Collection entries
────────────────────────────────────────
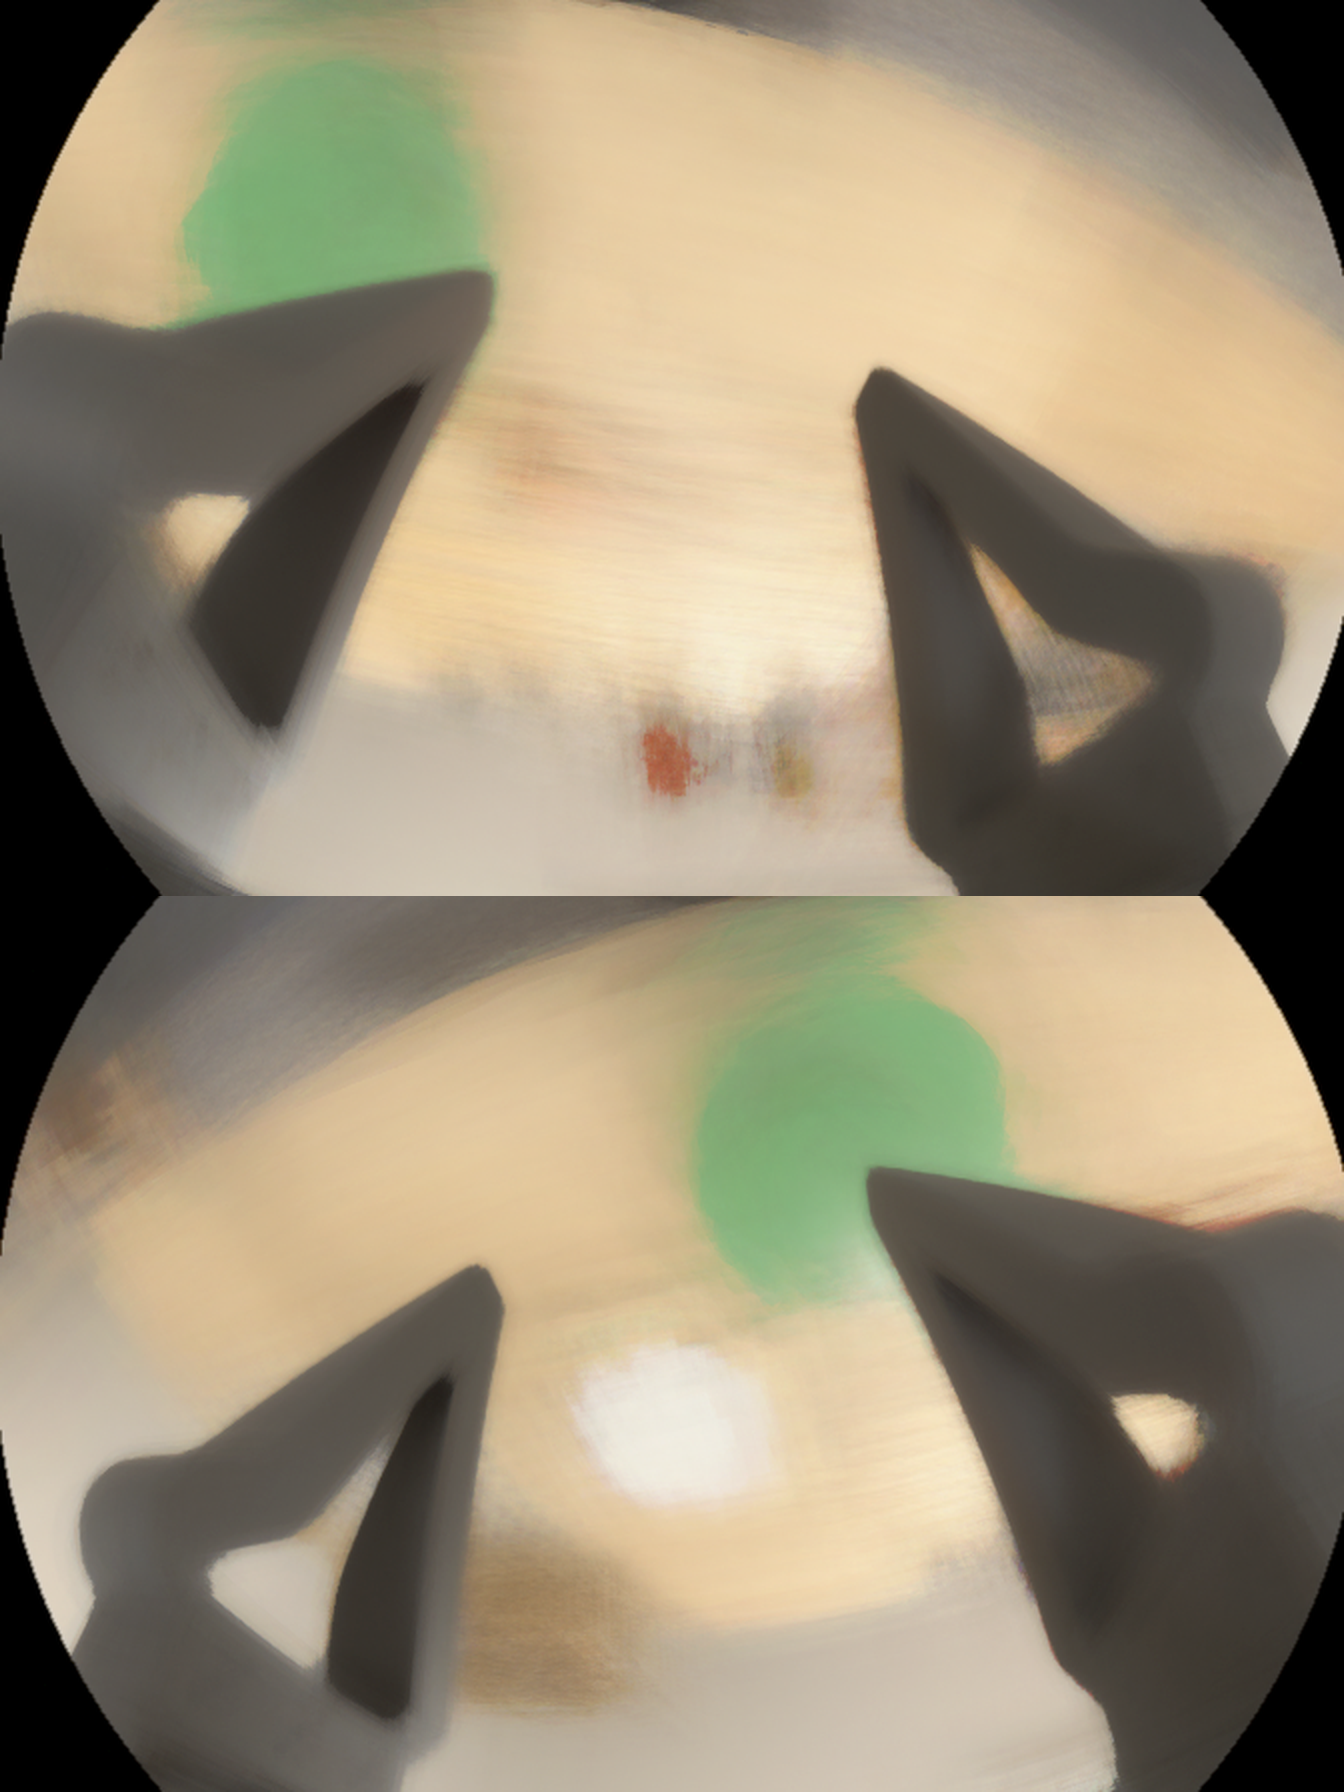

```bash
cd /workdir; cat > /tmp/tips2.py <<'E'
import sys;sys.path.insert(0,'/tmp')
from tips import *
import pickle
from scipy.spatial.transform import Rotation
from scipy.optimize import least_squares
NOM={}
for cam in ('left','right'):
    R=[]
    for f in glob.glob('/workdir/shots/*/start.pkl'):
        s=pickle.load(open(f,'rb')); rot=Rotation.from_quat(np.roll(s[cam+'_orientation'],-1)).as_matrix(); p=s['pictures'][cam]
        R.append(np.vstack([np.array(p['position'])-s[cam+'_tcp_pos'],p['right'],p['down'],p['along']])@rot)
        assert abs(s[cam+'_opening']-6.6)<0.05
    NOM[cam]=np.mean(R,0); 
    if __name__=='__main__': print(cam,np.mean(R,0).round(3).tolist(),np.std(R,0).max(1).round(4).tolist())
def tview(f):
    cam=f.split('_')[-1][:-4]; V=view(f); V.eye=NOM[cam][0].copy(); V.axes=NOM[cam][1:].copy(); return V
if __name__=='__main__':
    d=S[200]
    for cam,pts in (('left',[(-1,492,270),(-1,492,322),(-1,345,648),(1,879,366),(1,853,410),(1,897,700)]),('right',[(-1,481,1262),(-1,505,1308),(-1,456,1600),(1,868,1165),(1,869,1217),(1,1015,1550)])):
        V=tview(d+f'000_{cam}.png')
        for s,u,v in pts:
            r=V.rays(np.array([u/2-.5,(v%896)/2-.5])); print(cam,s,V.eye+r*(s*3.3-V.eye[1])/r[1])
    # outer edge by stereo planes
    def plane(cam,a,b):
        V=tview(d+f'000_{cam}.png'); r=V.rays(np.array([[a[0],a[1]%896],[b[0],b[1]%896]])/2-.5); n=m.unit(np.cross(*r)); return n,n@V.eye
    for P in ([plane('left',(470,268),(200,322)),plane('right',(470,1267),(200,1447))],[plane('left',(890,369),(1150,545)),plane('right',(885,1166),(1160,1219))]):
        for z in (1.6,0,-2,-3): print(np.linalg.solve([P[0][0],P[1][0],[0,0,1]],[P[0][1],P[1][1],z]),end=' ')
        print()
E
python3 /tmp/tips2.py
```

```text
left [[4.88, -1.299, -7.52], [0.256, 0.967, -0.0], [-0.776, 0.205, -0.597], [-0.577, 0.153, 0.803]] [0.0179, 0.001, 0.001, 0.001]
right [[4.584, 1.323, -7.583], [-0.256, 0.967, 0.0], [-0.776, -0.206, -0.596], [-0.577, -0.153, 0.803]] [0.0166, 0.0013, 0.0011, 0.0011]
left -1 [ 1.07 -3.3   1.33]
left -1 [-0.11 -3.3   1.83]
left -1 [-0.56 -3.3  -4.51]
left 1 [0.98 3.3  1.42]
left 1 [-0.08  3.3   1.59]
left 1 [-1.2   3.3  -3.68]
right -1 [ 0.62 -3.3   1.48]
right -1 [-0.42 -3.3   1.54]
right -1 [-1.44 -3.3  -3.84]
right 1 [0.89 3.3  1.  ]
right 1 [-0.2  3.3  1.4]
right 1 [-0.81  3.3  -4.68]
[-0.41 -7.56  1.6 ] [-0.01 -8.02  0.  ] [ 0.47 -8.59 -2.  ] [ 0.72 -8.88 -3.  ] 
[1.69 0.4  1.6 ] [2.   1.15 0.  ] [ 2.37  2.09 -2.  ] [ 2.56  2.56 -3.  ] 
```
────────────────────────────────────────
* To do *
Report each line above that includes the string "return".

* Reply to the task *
    cam=f.split('_')[-1][:-4]; V=view(f); V.eye=NOM[cam][0].copy(); V.axes=NOM[cam][1:].copy(); return V
        V=tview(d+f'000_{cam}.png'); r=V.rays(np.array([[a[0],a[1]%896],[b[0],b[1]%896]])/2-.5); n=m.unit(np.cross(*r)); return n,n@V.eye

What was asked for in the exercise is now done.